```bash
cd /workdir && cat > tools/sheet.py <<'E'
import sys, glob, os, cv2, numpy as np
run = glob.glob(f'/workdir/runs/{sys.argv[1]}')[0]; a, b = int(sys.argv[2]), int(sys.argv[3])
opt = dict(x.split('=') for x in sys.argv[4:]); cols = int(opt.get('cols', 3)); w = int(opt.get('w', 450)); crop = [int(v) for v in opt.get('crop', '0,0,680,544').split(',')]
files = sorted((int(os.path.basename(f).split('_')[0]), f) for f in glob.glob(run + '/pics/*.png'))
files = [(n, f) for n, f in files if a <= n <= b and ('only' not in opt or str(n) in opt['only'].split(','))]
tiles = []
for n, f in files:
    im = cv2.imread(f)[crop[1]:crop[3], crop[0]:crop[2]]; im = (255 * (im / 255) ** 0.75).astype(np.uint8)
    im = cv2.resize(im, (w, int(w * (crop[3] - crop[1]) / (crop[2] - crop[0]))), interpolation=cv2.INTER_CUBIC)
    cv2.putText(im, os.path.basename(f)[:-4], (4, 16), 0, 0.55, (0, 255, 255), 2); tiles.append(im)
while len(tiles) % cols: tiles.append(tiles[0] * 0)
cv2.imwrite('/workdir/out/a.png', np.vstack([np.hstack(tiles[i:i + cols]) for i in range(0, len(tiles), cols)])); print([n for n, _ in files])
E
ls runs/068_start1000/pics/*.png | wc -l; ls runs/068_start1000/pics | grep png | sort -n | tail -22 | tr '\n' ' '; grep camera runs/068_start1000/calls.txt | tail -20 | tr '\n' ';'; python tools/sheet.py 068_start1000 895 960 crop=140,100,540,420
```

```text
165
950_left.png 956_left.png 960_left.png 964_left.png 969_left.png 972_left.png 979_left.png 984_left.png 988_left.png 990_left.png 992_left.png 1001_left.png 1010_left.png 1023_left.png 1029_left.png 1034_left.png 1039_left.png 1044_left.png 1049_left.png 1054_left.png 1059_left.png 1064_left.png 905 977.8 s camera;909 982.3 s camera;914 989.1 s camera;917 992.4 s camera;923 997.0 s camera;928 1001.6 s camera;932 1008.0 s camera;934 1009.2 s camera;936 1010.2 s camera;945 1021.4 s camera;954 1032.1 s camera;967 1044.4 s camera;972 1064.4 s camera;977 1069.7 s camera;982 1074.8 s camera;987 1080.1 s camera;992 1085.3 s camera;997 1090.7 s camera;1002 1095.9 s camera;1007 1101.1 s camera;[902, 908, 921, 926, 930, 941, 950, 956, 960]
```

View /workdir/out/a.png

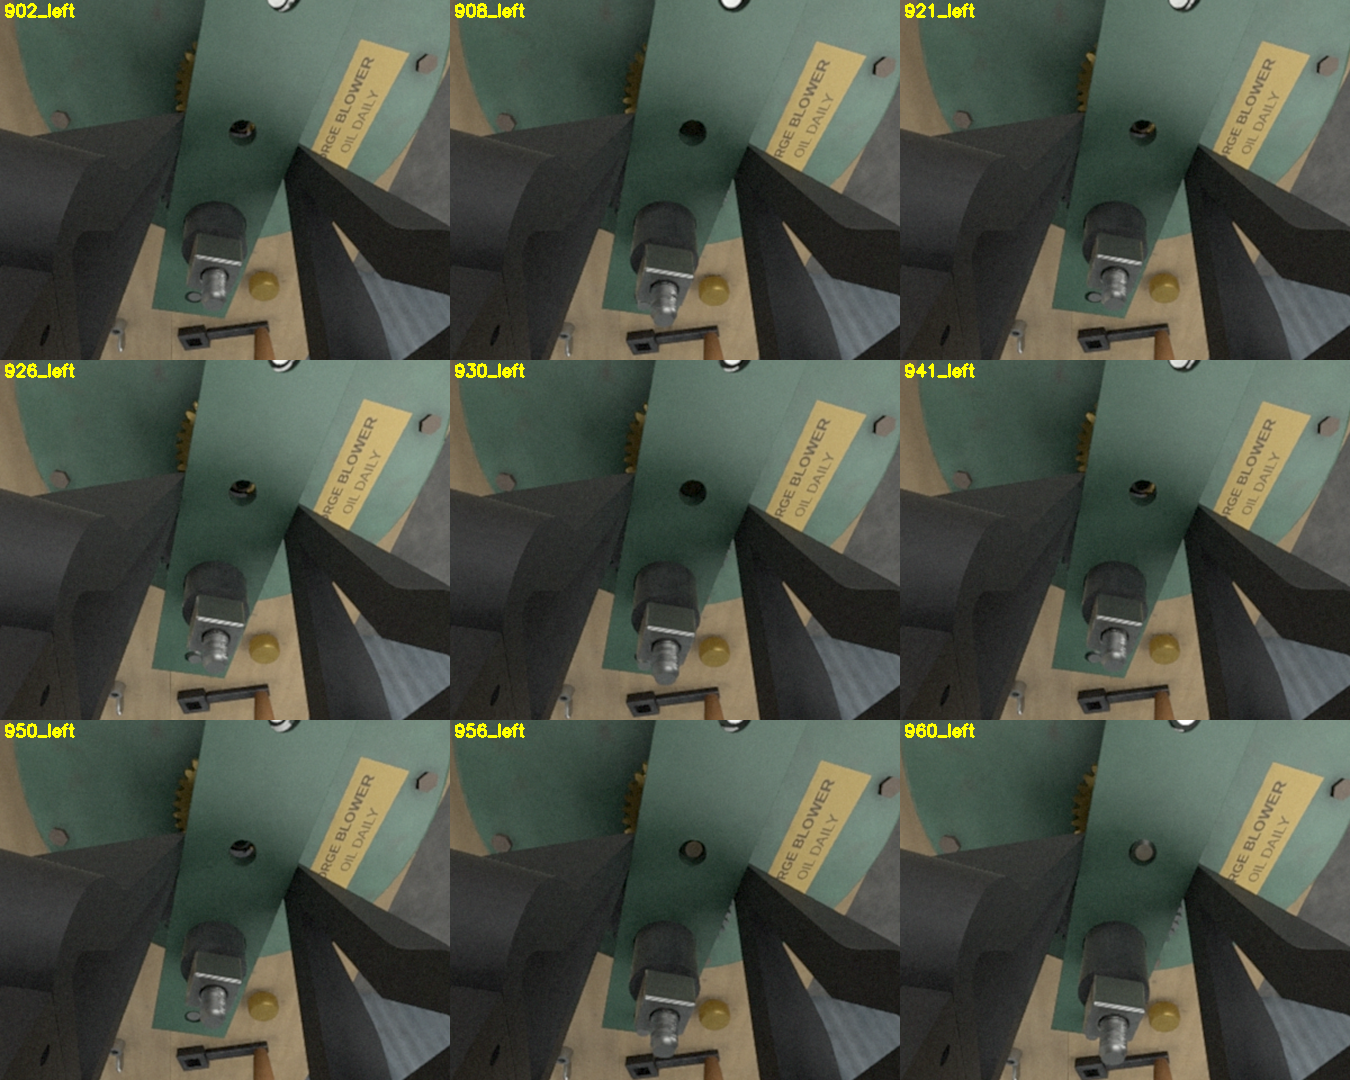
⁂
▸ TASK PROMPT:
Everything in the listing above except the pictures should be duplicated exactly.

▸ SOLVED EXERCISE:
```bash
cd /workdir && cat > tools/sheet.py <<'E'
import sys, glob, os, cv2, numpy as np
run = glob.glob(f'/workdir/runs/{sys.argv[1]}')[0]; a, b = int(sys.argv[2]), int(sys.argv[3])
opt = dict(x.split('=') for x in sys.argv[4:]); cols = int(opt.get('cols', 3)); w = int(opt.get('w', 450)); crop = [int(v) for v in opt.get('crop', '0,0,680,544').split(',')]
files = sorted((int(os.path.basename(f).split('_')[0]), f) for f in glob.glob(run + '/pics/*.png'))
files = [(n, f) for n, f in files if a <= n <= b and ('only' not in opt or str(n) in opt['only'].split(','))]
tiles = []
for n, f in files:
    im = cv2.imread(f)[crop[1]:crop[3], crop[0]:crop[2]]; im = (255 * (im / 255) ** 0.75).astype(np.uint8)
    im = cv2.resize(im, (w, int(w * (crop[3] - crop[1]) / (crop[2] - crop[0]))), interpolation=cv2.INTER_CUBIC)
    cv2.putText(im, os.path.basename(f)[:-4], (4, 16), 0, 0.55, (0, 255, 255), 2); tiles.append(im)
while len(tiles) % cols: tiles.append(tiles[0] * 0)
cv2.imwrite('/workdir/out/a.png', np.vstack([np.hstack(tiles[i:i + cols]) for i in range(0, len(tiles), cols)])); print([n for n, _ in files])
E
ls runs/068_start1000/pics/*.png | wc -l; ls runs/068_start1000/pics | grep png | sort -n | tail -22 | tr '\n' ' '; grep camera runs/068_start1000/calls.txt | tail -20 | tr '\n' ';'; python tools/sheet.py 068_start1000 895 960 crop=140,100,540,420
```

```text
165
950_left.png 956_left.png 960_left.png 964_left.png 969_left.png 972_left.png 979_left.png 984_left.png 988_left.png 990_left.png 992_left.png 1001_left.png 1010_left.png 1023_left.png 1029_left.png 1034_left.png 1039_left.png 1044_left.png 1049_left.png 1054_left.png 1059_left.png 1064_left.png 905 977.8 s camera;909 982.3 s camera;914 989.1 s camera;917 992.4 s camera;923 997.0 s camera;928 1001.6 s camera;932 1008.0 s camera;934 1009.2 s camera;936 1010.2 s camera;945 1021.4 s camera;954 1032.1 s camera;967 1044.4 s camera;972 1064.4 s camera;977 1069.7 s camera;982 1074.8 s camera;987 1080.1 s camera;992 1085.3 s camera;997 1090.7 s camera;1002 1095.9 s camera;1007 1101.1 s camera;[902, 908, 921, 926, 930, 941, 950, 956, 960]
```

View /workdir/out/a.png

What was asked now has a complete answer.